アルトゥーロ・トスカニーニ Arturo Toscanini 指揮NBC交響楽団 NBC Symphony Orchestra 。

夫々の録音データは以下の通り、いずれもセッション録音のようですが、WERMによると②③は放送録音と記載があります。聴いた限りでは客席ノイズは聞き取れません。

①1951年1月10日 カーネギーホール
②1952年11月14日 カーネギーホール
③1952年3月10日 カーネギーホール

当盤のコメントはウイリアム・ヤングレンのもの。シュトラウスはトスカニーニにとって現代音楽だったことが記されています。

録音は1950年代のものだけあって、モノラル録音としては優秀録音に挙げられるでしょう。特に②③は音質も瑞々しく、ジャケットに印刷された High Fidelity Recording に恥じないもの。

いずれも初出はLPで、①はHMVの FALP 157 の品番で、カップリングはワーグナーの楽劇「神々の黄昏」からプロローグとジークフリートのラインへの旅の音楽でした。

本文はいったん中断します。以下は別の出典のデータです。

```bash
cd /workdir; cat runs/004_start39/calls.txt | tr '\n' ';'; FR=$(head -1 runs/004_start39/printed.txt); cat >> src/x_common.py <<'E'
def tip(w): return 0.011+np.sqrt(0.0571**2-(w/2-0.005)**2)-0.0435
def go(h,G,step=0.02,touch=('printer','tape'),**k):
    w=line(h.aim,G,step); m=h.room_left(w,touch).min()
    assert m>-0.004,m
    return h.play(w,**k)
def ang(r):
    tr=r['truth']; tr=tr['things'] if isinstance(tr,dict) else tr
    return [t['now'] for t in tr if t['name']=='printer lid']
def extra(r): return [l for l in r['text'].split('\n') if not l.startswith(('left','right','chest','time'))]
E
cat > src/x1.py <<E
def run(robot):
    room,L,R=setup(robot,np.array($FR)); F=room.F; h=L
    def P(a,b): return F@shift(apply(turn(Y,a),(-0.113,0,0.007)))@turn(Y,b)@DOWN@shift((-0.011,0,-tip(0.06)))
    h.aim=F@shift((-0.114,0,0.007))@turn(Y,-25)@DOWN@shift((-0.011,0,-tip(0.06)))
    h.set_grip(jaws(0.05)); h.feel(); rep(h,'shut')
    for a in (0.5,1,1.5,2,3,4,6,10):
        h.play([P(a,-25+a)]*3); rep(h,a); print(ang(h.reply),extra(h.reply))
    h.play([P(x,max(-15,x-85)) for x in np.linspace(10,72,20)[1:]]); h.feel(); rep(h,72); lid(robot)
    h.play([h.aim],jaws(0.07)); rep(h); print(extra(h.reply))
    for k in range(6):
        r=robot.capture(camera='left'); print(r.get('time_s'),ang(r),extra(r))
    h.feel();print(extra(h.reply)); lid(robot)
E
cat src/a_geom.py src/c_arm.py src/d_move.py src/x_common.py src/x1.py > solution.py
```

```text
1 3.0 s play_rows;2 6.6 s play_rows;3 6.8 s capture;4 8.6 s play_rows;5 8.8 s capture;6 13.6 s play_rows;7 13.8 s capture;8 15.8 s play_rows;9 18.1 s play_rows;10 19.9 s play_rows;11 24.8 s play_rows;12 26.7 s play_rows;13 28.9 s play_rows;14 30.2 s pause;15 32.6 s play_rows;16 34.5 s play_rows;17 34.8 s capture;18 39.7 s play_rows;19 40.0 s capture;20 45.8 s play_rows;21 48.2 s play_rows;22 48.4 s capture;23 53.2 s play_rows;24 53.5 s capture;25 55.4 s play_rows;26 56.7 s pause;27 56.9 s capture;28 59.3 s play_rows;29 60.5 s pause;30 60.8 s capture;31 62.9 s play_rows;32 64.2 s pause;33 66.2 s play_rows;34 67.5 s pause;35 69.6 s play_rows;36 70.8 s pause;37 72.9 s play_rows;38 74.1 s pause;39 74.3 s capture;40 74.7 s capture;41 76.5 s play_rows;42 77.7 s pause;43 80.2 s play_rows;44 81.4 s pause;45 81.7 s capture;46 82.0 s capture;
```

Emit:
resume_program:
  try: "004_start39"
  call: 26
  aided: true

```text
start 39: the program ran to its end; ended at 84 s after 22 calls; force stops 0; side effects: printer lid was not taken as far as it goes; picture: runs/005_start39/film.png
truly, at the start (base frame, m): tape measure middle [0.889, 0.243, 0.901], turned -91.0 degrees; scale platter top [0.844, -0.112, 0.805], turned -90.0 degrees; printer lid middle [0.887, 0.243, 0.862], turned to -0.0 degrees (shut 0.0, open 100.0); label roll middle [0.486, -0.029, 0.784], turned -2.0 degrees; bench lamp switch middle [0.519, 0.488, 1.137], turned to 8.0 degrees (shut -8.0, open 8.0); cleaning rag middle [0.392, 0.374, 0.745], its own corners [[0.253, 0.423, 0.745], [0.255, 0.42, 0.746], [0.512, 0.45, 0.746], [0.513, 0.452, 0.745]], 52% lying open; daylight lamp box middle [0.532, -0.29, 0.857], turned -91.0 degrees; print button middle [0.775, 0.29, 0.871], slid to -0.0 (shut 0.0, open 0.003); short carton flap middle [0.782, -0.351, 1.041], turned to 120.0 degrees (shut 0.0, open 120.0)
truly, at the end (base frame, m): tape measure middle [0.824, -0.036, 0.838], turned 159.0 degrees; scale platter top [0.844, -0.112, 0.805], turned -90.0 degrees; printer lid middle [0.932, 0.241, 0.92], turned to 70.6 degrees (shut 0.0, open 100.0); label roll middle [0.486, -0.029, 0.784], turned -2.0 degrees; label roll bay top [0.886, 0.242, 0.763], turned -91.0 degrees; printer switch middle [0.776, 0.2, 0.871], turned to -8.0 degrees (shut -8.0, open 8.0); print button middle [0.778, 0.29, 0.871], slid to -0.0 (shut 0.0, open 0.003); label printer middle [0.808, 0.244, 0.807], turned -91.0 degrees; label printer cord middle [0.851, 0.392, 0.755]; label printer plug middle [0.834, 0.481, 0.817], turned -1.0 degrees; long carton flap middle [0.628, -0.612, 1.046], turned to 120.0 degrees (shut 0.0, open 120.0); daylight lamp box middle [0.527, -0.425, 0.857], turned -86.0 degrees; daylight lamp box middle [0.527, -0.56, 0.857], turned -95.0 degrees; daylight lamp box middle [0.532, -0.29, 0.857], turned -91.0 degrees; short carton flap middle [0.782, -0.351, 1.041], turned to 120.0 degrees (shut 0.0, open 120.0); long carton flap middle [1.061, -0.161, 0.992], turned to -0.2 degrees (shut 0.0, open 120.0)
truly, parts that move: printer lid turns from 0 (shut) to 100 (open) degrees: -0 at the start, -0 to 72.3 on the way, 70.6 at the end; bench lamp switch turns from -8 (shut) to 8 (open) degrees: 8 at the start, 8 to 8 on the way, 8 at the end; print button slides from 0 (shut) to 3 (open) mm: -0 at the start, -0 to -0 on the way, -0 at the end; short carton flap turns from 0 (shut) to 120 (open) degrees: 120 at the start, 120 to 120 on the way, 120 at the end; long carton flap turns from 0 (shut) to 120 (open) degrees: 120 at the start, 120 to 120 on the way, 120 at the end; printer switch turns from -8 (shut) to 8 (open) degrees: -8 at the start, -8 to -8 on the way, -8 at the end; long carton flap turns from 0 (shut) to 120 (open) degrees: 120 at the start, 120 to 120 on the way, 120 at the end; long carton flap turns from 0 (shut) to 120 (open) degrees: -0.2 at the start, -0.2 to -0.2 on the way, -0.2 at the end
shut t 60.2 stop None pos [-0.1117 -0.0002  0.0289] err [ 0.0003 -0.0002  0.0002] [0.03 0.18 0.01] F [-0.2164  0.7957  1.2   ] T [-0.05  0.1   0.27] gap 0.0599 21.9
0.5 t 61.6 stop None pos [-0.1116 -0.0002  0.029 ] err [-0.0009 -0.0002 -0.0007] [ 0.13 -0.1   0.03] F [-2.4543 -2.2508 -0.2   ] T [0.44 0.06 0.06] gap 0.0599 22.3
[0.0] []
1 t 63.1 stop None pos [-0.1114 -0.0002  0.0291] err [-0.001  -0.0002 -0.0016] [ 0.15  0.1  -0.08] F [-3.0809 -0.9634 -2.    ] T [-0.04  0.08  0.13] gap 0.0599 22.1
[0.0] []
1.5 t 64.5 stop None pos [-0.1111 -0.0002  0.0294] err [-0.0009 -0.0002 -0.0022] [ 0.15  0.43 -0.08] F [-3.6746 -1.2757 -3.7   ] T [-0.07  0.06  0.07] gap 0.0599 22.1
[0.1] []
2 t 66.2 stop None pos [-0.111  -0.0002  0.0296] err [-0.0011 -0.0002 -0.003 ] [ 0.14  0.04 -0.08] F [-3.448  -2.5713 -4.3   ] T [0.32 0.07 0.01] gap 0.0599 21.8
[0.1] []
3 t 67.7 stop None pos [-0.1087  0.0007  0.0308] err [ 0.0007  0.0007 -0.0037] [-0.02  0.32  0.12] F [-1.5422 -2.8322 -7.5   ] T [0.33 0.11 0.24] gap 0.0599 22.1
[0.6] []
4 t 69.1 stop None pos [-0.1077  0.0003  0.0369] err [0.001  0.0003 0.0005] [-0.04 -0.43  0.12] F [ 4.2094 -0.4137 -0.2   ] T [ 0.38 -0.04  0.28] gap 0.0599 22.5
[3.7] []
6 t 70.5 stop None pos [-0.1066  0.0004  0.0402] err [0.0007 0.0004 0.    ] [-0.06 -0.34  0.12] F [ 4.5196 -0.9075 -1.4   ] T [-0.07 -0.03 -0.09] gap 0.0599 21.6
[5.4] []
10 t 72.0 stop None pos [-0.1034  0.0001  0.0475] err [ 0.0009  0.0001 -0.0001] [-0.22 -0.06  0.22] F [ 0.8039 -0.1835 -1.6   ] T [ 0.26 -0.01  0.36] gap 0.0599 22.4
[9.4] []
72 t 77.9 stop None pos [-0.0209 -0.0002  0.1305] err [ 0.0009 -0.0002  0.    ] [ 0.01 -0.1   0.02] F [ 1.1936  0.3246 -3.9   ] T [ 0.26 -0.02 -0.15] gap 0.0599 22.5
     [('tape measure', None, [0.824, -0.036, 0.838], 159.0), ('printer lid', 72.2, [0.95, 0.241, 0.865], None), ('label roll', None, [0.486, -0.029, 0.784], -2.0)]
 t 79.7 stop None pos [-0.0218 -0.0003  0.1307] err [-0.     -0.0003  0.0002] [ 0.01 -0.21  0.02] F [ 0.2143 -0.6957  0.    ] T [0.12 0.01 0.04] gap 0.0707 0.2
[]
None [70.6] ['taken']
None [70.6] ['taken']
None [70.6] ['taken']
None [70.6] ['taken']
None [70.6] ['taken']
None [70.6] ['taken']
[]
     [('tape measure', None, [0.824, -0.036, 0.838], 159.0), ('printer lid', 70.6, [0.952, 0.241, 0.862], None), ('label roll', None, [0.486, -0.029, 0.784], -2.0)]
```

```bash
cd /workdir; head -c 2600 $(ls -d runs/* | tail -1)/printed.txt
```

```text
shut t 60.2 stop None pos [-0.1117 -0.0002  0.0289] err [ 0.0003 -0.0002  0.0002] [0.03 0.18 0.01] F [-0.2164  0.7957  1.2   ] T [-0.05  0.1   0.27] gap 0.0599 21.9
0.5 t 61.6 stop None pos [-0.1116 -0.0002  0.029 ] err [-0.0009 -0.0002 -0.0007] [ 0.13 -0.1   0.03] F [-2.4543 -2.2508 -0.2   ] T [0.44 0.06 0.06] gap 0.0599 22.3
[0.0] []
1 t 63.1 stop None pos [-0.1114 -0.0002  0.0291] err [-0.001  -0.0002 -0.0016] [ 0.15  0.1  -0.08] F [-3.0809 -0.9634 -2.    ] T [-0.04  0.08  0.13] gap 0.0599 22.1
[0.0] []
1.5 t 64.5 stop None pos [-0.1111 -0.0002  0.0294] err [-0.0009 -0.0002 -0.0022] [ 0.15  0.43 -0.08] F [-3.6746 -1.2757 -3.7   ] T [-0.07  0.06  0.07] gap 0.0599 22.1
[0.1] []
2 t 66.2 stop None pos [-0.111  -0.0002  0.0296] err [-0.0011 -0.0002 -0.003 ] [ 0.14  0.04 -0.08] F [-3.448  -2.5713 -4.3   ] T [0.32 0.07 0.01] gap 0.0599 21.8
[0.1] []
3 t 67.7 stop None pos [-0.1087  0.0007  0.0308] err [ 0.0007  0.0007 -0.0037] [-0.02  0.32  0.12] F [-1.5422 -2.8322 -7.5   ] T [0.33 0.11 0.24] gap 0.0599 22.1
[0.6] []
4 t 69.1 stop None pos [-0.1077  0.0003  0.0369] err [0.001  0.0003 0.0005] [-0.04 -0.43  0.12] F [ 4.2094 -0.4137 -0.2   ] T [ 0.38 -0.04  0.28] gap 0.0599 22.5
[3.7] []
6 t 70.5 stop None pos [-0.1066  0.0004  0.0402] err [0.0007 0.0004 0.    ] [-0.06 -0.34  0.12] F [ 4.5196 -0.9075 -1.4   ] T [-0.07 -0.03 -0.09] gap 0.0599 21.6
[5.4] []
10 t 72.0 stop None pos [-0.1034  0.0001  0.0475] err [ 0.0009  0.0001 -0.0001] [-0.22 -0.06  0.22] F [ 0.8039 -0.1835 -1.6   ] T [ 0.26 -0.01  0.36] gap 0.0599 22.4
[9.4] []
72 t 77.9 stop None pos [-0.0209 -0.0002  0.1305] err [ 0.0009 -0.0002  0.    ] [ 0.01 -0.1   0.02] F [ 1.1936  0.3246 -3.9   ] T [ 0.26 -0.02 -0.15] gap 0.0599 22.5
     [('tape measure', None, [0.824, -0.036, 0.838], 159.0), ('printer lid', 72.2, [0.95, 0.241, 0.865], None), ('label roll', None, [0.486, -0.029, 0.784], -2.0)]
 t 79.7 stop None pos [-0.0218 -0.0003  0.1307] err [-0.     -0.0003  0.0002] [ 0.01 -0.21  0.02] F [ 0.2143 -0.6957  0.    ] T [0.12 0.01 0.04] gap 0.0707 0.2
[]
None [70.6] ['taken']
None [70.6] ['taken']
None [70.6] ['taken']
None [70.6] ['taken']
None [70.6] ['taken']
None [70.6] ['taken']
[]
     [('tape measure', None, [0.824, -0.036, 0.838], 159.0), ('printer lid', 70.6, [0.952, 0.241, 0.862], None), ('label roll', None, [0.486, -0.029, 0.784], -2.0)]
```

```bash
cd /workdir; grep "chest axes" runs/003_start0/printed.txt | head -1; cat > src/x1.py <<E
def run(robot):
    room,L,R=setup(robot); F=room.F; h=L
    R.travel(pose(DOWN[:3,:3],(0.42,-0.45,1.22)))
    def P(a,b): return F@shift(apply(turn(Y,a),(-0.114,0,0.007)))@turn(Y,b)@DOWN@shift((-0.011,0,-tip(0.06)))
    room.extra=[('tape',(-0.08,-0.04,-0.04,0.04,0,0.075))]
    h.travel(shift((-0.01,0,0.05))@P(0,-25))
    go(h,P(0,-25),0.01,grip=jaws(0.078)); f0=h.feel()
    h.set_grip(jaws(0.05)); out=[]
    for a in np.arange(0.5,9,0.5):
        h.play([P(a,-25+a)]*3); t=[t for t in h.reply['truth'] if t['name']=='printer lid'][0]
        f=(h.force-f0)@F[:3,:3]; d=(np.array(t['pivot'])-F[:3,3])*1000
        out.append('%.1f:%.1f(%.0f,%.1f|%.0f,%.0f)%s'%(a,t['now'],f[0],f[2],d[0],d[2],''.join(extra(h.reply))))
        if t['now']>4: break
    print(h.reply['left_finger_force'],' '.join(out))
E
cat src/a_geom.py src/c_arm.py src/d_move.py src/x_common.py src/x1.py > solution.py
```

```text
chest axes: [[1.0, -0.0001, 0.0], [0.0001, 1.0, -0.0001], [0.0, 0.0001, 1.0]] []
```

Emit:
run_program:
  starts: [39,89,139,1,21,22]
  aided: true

一方②と③は1枚のLPにカップリングされたもので、ヴィクターの LM 1891 として発売されていました。この2曲のみの収録ですから、長時間録音盤としては贅沢な1枚でした。

①では練習記号Cの直前、「女性の主題Ⅰ」後半のフルートによるフレーズが一拍早く飛び出してしまっているのがご愛嬌。
また「女性の主題Ⅲ」で練習記号Mの5小節目にティンパニを加えるのは、フルトヴェングラーも行っている慣例。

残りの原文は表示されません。